The couple were not the only ones staying at the villa. There was a small woman with dark hair who moved with a slight limp and carried herself with an air of early widowhood. And an elusive man of late middle age who never seemed to wear the same clothing twice. And a hard-looking man with a pockmarked face who seemed always to be contemplating an act of violence. And a Frenchman of professorial bearing who fouled the rooms of the villa with his ever-present pipe. And a man with gray temples and green eyes who was forever pleading with the Frenchman to find another habit, one that didn’t endanger the health of those around him.

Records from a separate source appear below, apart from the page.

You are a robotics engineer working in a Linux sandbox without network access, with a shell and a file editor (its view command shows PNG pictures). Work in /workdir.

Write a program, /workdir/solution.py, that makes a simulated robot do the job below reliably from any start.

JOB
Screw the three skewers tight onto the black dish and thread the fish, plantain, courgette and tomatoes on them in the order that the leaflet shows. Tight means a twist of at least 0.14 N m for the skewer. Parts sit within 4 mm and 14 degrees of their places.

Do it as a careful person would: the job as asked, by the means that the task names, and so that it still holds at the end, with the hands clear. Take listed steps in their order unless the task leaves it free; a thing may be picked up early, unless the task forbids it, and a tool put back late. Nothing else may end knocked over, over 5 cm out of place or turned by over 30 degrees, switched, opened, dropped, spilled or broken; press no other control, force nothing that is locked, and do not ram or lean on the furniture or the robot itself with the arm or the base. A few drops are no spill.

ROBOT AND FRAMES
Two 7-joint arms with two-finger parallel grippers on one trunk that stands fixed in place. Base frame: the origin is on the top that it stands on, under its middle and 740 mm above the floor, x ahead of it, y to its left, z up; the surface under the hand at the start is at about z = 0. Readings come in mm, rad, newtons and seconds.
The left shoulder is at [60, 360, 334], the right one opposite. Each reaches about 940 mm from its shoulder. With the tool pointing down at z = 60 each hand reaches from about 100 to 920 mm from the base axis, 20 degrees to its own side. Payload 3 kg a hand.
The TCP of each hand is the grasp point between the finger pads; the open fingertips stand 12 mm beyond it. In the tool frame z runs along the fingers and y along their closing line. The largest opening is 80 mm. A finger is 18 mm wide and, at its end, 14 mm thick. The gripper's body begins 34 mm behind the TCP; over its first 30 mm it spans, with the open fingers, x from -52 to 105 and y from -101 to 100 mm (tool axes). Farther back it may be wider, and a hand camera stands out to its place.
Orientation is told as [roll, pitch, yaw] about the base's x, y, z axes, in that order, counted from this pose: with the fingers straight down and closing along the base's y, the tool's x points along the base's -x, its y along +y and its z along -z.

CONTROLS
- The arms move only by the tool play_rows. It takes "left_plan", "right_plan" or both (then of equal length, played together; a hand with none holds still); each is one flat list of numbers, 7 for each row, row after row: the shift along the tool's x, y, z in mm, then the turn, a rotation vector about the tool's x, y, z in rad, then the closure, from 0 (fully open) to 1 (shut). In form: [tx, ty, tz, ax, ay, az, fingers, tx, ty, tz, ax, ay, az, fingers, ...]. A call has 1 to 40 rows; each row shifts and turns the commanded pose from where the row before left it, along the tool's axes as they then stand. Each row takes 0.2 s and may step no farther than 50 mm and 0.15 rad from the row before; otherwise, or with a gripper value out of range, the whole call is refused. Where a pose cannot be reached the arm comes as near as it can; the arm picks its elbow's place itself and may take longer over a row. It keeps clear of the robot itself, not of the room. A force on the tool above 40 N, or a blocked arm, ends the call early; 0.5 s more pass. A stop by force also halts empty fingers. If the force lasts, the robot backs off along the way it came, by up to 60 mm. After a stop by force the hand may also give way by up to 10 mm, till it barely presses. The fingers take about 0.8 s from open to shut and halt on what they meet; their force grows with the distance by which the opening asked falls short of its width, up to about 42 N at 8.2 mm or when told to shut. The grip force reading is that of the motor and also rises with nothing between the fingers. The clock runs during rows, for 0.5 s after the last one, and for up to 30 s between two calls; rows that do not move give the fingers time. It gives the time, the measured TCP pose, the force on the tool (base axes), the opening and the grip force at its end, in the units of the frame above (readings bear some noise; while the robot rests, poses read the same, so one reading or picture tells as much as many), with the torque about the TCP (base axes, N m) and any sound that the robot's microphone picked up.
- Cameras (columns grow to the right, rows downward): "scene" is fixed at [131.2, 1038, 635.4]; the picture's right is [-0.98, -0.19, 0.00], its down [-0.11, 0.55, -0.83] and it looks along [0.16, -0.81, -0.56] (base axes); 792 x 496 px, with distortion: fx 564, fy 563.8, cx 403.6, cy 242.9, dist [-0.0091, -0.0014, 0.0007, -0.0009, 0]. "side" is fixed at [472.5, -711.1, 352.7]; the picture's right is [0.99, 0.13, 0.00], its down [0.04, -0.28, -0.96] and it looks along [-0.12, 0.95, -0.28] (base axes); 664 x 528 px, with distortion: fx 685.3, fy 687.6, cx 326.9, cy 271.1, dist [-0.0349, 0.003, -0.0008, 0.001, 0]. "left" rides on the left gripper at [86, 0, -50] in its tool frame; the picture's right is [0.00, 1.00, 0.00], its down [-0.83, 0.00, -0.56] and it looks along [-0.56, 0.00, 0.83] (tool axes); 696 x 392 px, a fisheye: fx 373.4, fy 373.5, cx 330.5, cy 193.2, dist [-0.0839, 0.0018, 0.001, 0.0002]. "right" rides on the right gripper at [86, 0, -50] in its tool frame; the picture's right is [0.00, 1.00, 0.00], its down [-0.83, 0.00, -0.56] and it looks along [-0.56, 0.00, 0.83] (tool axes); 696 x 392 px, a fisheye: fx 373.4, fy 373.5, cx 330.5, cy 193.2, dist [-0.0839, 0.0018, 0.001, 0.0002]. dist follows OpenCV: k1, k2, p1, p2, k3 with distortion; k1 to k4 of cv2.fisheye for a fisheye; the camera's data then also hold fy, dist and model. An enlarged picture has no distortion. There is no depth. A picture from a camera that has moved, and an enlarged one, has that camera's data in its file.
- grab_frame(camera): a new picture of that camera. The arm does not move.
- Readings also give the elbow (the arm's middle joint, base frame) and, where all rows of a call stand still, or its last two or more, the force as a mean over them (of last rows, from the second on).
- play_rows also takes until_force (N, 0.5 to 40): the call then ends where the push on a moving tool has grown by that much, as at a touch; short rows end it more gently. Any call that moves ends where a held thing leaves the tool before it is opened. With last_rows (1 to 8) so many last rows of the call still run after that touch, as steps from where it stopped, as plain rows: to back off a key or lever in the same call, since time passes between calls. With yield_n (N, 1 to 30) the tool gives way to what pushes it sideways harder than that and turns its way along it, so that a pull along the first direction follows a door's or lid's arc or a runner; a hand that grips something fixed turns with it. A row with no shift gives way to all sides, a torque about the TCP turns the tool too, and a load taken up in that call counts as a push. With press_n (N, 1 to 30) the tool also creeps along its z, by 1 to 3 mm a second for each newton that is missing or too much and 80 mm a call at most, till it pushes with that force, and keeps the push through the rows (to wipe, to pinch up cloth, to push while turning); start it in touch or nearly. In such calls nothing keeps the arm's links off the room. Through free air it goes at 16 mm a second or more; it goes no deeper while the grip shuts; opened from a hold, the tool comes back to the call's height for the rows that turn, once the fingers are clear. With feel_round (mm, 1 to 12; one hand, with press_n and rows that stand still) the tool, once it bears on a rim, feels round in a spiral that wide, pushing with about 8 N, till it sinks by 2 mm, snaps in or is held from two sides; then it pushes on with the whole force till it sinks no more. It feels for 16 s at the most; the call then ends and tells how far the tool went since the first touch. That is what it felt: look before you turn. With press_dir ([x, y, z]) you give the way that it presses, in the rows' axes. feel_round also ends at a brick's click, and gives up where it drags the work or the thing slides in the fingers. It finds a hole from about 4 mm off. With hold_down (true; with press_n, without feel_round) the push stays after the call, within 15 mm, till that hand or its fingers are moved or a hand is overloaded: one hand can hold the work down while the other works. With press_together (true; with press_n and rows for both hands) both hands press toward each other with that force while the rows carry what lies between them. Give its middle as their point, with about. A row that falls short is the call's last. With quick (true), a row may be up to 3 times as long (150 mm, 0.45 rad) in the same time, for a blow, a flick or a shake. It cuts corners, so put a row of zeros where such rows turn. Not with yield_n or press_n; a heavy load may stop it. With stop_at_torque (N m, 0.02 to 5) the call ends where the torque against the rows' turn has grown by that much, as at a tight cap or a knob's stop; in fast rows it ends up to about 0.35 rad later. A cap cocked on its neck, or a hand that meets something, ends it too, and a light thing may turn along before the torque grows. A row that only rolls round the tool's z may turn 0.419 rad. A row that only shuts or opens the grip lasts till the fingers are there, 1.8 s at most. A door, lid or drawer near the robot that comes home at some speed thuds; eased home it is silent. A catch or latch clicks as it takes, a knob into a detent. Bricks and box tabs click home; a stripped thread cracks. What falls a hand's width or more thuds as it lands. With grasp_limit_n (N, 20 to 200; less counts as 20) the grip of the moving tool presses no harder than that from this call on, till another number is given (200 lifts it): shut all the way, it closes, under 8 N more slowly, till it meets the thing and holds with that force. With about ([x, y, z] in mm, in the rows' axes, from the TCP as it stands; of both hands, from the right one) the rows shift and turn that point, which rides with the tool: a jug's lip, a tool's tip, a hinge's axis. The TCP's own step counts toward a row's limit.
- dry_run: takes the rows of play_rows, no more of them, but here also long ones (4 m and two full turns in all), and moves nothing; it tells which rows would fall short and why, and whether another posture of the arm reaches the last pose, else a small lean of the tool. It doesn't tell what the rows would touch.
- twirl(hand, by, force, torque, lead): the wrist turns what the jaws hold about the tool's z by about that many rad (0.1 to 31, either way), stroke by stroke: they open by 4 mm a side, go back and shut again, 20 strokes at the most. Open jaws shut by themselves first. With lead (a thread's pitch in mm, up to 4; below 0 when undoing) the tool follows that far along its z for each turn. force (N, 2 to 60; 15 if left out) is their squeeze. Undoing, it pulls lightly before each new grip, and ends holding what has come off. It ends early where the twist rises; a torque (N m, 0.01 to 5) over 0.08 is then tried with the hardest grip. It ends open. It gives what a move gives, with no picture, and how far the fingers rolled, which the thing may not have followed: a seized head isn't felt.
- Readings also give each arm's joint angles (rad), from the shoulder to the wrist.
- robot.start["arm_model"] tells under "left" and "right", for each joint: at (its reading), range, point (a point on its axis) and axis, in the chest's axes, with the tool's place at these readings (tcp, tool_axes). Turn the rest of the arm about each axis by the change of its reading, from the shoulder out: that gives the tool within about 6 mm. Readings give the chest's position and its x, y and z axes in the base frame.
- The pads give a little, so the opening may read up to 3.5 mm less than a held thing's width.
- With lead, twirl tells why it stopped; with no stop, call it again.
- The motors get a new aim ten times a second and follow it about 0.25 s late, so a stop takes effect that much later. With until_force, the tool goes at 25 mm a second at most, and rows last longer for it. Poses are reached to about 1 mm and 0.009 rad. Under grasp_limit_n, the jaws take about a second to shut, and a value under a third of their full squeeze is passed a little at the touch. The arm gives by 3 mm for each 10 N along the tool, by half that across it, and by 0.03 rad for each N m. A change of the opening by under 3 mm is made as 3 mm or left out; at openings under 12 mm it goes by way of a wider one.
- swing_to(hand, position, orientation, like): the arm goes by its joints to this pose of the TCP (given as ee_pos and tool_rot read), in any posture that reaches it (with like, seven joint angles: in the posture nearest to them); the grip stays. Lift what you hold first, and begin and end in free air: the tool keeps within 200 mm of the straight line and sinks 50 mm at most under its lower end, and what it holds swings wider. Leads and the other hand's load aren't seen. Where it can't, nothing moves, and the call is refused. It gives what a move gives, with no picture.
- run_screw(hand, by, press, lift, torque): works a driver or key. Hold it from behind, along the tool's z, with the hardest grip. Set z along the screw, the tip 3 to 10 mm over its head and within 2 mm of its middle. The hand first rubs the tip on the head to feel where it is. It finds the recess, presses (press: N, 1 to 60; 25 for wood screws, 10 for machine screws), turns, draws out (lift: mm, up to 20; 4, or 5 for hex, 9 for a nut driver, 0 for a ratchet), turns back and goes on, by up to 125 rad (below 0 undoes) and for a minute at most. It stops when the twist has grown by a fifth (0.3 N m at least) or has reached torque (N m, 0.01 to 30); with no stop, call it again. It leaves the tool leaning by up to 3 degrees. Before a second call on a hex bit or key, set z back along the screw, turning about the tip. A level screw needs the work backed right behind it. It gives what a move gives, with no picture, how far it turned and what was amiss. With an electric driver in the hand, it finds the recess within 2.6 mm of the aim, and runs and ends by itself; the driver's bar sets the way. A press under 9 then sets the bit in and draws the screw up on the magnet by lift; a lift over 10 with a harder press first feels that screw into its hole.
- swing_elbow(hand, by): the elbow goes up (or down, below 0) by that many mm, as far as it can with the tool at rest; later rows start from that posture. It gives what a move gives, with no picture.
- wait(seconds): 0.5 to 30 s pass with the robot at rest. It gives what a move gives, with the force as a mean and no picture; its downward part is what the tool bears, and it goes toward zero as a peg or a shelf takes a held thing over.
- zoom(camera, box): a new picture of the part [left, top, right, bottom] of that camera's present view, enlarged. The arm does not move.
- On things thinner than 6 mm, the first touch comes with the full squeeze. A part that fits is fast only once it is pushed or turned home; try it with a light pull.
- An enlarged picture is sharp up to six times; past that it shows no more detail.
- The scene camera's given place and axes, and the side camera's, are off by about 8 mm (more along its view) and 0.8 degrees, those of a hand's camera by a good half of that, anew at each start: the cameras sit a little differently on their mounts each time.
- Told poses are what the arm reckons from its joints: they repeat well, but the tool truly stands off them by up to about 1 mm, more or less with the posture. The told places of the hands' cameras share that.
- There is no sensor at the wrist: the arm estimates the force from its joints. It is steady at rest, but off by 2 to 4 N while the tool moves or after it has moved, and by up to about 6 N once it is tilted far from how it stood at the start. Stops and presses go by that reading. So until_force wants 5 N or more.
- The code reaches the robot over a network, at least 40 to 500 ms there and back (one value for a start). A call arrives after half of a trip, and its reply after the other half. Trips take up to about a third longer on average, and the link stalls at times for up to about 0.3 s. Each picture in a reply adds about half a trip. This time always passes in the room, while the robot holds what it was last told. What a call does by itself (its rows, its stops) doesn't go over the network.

The occupants of the villa made no show of recreation or leisure; they had come to Provence on deadly serious business. The professorial Frenchman and the green-eyed man were ostensibly equal partners, but in practice the Frenchman deferred to his associate in nearly all matters. Both men spent significant time outside the villa. The Frenchman, for example, shuttled back and forth between Provence and Paris while the green-eyed man made several clandestine trips to Tel Aviv. He also traveled to London, where he negotiated the terms of the next phase of his endeavor, and to Washington, where he was berated for its slow pace. He was forgiving of his American partner’s foul mood. The Americans had grown used to solving problems with the push of a button. Patience was not an American virtue.